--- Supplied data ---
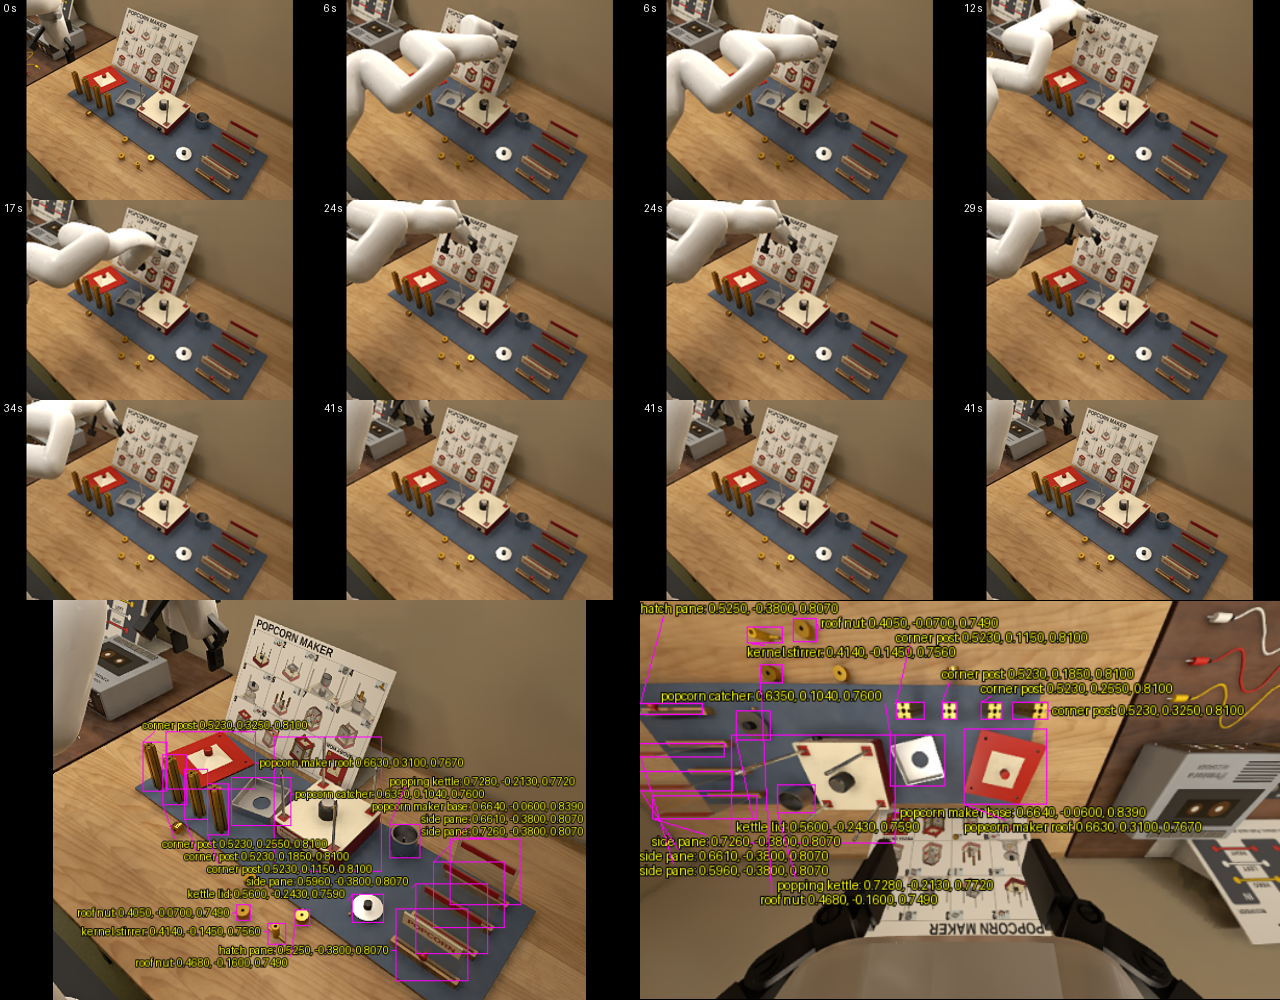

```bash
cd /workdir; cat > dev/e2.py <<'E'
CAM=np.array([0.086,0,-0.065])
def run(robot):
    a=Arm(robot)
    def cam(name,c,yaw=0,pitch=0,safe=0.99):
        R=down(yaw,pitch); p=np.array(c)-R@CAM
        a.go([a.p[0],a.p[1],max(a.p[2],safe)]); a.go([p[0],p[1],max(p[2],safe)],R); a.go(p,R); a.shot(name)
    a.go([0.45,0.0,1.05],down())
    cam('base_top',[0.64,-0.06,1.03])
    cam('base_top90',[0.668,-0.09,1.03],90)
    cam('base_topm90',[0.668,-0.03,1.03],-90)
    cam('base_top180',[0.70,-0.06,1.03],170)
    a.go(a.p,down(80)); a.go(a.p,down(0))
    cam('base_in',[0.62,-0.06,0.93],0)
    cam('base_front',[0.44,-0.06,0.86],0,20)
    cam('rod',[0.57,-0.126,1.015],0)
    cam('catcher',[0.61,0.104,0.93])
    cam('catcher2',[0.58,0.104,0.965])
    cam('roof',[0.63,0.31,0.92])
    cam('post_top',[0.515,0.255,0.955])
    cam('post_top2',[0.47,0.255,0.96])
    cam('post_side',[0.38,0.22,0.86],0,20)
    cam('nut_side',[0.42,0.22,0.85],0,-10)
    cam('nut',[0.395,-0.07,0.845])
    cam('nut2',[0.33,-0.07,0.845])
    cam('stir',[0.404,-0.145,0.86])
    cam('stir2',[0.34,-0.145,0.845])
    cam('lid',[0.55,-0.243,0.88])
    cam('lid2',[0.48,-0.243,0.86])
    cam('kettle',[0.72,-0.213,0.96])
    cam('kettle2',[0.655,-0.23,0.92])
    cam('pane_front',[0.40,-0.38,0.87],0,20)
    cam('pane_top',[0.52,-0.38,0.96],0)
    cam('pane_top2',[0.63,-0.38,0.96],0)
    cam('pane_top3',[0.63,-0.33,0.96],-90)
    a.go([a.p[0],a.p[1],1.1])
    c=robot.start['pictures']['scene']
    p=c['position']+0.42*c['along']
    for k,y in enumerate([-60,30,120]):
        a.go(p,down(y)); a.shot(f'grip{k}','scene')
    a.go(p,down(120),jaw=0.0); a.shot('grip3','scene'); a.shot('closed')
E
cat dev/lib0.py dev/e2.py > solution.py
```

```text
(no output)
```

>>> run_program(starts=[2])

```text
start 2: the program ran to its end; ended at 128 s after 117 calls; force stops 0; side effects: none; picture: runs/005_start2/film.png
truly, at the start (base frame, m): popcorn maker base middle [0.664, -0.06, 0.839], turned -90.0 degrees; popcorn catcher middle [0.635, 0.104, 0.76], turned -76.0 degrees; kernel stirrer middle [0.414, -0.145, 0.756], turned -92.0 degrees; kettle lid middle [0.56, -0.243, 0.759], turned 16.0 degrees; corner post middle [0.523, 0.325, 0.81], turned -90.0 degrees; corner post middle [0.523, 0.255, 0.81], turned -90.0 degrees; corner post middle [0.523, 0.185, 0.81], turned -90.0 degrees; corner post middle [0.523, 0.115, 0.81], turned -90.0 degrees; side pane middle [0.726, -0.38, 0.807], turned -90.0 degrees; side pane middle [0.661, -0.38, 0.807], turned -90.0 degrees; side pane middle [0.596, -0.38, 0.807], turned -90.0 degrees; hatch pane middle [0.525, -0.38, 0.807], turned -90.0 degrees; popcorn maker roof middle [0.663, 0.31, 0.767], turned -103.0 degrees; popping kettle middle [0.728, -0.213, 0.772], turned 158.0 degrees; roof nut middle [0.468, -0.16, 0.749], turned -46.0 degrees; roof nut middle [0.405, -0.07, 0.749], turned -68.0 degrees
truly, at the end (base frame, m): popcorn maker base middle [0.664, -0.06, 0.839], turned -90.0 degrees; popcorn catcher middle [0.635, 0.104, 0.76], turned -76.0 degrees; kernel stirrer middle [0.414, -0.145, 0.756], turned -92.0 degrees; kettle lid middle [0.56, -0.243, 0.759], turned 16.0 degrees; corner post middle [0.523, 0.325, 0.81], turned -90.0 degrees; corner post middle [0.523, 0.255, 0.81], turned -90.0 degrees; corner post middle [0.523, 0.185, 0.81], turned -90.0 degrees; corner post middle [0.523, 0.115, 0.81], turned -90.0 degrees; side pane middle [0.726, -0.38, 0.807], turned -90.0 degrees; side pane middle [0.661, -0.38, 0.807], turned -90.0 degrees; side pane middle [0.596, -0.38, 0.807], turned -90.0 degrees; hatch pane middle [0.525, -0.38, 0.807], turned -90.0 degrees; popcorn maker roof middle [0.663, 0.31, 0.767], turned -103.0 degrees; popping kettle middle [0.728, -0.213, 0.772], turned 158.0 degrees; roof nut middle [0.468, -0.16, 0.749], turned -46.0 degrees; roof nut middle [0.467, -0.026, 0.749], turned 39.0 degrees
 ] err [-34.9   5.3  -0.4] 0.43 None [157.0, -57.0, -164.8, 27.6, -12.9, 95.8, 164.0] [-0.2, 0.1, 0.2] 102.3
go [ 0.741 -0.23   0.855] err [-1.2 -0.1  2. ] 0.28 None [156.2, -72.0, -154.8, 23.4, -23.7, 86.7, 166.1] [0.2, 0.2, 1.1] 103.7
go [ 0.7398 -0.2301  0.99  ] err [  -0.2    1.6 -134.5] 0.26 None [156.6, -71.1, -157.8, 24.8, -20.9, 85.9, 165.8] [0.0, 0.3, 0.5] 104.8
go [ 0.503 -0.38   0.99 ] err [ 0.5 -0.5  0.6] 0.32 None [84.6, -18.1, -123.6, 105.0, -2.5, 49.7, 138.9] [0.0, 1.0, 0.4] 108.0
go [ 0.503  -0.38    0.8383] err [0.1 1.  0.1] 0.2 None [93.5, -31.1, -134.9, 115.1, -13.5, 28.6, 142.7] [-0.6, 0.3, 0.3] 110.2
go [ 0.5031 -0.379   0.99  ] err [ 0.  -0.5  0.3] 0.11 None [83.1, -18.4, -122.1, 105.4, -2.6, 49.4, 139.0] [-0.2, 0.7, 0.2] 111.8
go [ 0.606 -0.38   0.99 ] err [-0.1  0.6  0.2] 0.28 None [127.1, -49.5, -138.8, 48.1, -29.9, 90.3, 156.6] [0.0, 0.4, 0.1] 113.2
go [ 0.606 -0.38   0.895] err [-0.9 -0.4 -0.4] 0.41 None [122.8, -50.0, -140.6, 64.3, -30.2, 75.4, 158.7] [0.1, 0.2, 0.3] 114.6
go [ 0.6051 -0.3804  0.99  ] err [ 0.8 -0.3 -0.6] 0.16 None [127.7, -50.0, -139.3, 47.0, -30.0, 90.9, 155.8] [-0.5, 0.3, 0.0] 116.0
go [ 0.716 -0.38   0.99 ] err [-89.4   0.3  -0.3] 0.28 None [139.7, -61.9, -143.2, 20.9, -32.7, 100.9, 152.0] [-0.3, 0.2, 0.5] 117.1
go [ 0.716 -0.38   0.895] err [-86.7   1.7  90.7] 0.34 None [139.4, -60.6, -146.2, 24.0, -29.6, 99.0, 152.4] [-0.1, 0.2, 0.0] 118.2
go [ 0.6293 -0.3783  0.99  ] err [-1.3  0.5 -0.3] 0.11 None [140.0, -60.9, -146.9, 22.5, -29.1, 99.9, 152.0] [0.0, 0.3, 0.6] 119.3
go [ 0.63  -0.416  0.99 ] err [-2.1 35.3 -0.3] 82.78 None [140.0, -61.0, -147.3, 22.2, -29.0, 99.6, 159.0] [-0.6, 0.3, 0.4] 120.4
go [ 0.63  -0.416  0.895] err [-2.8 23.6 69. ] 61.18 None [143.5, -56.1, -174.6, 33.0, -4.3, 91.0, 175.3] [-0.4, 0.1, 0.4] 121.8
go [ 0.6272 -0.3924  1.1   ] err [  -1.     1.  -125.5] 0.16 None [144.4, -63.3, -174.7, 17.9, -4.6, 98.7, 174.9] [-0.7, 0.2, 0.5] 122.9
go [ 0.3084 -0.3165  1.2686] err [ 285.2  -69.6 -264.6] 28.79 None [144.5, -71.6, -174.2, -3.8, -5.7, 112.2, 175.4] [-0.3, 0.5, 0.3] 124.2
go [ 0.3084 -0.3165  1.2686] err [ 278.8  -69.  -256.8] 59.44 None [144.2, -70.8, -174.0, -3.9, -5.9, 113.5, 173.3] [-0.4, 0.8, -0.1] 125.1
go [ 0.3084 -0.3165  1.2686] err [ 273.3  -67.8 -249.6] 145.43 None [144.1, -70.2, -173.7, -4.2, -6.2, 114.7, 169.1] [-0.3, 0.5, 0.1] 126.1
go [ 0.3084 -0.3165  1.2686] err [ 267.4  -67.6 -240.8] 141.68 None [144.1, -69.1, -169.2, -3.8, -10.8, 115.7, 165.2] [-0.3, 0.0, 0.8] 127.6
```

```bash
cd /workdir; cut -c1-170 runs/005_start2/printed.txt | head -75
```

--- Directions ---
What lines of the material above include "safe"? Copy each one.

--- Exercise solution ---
    def cam(name,c,yaw=0,pitch=0,safe=0.99):
        a.go([a.p[0],a.p[1],max(a.p[2],safe)]); a.go([p[0],p[1],max(p[2],safe)],R); a.go(p,R); a.shot(name)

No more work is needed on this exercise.